Juicio nulo para madre acusada de matar a sus tres hijos reaviva debate sobre salud mental materna
Un jurado no logró alcanzar un veredicto unánime en el caso de Clancy, la mujer acusada de asesinar a sus tres hijos, lo que obligó al juez a declarar la nulidad del juicio. La defensa sostuvo que actuó bajo psicosis posparto, mientras la fiscalía insistió en que hubo premeditación.

Un tribunal de Estados Unidos declaró nulo el juicio contra una madre acusada de matar a sus tres hijos, luego de que los miembros del jurado no consiguieran ponerse de acuerdo sobre un veredicto. La decisión del juez llega tras varios días de deliberación en los que, según trascendió, el grupo quedó dividido de manera irreconciliable sobre la responsabilidad penal de la acusada.
La mujer, identificada como Clancy, permanece detenida a la espera de que la fiscalía decida si impulsa un nuevo juicio en su contra. Por el momento no hay una fecha confirmada para una eventual segunda audiencia, y su situación procesal queda en un limbo legal hasta que se resuelva ese punto.
El eje central del debate judicial giró en torno a la salud mental de la acusada al momento de los hechos. La defensa argumentó que Clancy atravesaba un cuadro de psicosis posparto, un trastorno psiquiátrico severo que puede alterar por completo la percepción de la realidad de quien lo padece, y que habría sido determinante en su conducta.

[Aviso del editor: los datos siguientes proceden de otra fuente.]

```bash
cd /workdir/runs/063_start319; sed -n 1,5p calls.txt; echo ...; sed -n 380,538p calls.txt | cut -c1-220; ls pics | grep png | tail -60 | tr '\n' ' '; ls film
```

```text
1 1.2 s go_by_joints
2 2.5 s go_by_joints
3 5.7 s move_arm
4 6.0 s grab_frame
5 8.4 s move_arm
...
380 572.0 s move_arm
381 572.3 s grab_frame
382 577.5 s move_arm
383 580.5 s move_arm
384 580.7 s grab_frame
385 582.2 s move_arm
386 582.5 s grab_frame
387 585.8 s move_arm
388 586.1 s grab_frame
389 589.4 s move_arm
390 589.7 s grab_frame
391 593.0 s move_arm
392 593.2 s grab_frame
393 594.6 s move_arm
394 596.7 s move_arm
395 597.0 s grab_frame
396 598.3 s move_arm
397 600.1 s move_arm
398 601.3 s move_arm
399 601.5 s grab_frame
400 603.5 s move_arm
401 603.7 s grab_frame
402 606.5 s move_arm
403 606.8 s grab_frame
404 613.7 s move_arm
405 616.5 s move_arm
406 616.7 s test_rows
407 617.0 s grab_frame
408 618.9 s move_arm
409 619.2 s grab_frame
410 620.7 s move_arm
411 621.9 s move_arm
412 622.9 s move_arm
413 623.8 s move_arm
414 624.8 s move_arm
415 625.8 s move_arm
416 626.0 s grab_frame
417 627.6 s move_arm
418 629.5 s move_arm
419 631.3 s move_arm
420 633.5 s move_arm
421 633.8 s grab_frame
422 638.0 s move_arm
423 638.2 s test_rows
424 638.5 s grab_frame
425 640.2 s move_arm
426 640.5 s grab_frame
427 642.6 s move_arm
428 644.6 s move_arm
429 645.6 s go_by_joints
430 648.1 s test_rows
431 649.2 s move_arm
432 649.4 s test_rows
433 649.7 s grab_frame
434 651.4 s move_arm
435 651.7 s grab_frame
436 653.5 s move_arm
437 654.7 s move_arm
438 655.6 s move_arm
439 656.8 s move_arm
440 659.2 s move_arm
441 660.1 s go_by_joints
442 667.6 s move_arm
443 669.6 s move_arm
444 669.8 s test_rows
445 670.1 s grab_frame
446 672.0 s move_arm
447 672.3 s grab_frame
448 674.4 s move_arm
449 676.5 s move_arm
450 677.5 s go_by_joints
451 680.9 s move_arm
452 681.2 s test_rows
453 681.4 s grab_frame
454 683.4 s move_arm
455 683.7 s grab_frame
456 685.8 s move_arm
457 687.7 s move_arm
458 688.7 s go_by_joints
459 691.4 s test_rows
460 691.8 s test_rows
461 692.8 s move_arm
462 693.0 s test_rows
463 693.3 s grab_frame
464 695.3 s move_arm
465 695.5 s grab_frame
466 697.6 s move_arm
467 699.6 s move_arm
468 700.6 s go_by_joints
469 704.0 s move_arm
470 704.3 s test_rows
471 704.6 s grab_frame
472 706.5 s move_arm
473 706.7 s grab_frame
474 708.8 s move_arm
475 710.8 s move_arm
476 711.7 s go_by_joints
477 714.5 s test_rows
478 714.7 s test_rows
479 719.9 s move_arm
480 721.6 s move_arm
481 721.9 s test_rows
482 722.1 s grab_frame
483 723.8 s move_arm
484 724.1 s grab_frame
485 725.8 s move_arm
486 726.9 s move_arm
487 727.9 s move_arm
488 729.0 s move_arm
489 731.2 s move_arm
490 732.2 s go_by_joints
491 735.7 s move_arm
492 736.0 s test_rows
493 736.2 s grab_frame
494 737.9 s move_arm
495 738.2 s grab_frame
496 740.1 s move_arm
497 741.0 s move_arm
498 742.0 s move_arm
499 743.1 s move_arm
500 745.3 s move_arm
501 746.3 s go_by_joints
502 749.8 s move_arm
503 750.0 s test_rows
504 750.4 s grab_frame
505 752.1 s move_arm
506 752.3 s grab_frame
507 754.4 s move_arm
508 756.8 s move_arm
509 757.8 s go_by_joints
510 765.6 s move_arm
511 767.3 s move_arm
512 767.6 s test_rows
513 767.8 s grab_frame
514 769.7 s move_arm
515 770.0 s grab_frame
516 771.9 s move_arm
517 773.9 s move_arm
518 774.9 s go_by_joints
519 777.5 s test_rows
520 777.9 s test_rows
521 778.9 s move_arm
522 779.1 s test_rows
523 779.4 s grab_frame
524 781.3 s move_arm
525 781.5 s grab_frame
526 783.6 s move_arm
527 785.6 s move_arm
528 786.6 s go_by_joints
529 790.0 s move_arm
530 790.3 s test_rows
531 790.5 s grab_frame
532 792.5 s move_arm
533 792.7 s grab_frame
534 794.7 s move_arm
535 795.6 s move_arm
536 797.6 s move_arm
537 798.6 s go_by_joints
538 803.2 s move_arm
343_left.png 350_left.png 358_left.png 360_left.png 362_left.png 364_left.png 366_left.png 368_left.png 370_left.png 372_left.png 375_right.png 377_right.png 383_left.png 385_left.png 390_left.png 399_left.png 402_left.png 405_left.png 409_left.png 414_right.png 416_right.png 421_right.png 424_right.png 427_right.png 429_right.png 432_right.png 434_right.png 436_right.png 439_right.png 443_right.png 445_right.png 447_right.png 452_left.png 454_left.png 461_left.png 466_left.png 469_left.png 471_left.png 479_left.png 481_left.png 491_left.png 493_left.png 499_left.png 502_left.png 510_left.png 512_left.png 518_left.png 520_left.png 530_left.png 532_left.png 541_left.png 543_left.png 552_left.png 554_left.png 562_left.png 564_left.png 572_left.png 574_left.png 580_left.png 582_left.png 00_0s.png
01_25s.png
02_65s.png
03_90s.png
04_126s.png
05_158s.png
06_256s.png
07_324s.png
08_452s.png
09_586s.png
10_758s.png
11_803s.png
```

En contraposición, la fiscalía sostuvo una versión completamente distinta: que los homicidios fueron premeditados y que no hubo un quiebre psicológico repentino, sino una decisión deliberada. Esta disputa entre ambas interpretaciones fue, precisamente, lo que impidió que los doce miembros del jurado llegaran a un consenso.

La psicosis posparto es una condición poco frecuente pero extremadamente grave, que se estima afecta a un porcentaje reducido de mujeres después de dar a luz. A diferencia de la depresión posparto, mucho más conocida y common, este cuadro puede incluir alucinaciones, delirios y pensamientos de daño hacia el bebé o hacia una misma, lo que lo convierte en una emergencia psiquiátrica que requiere atención inmediata.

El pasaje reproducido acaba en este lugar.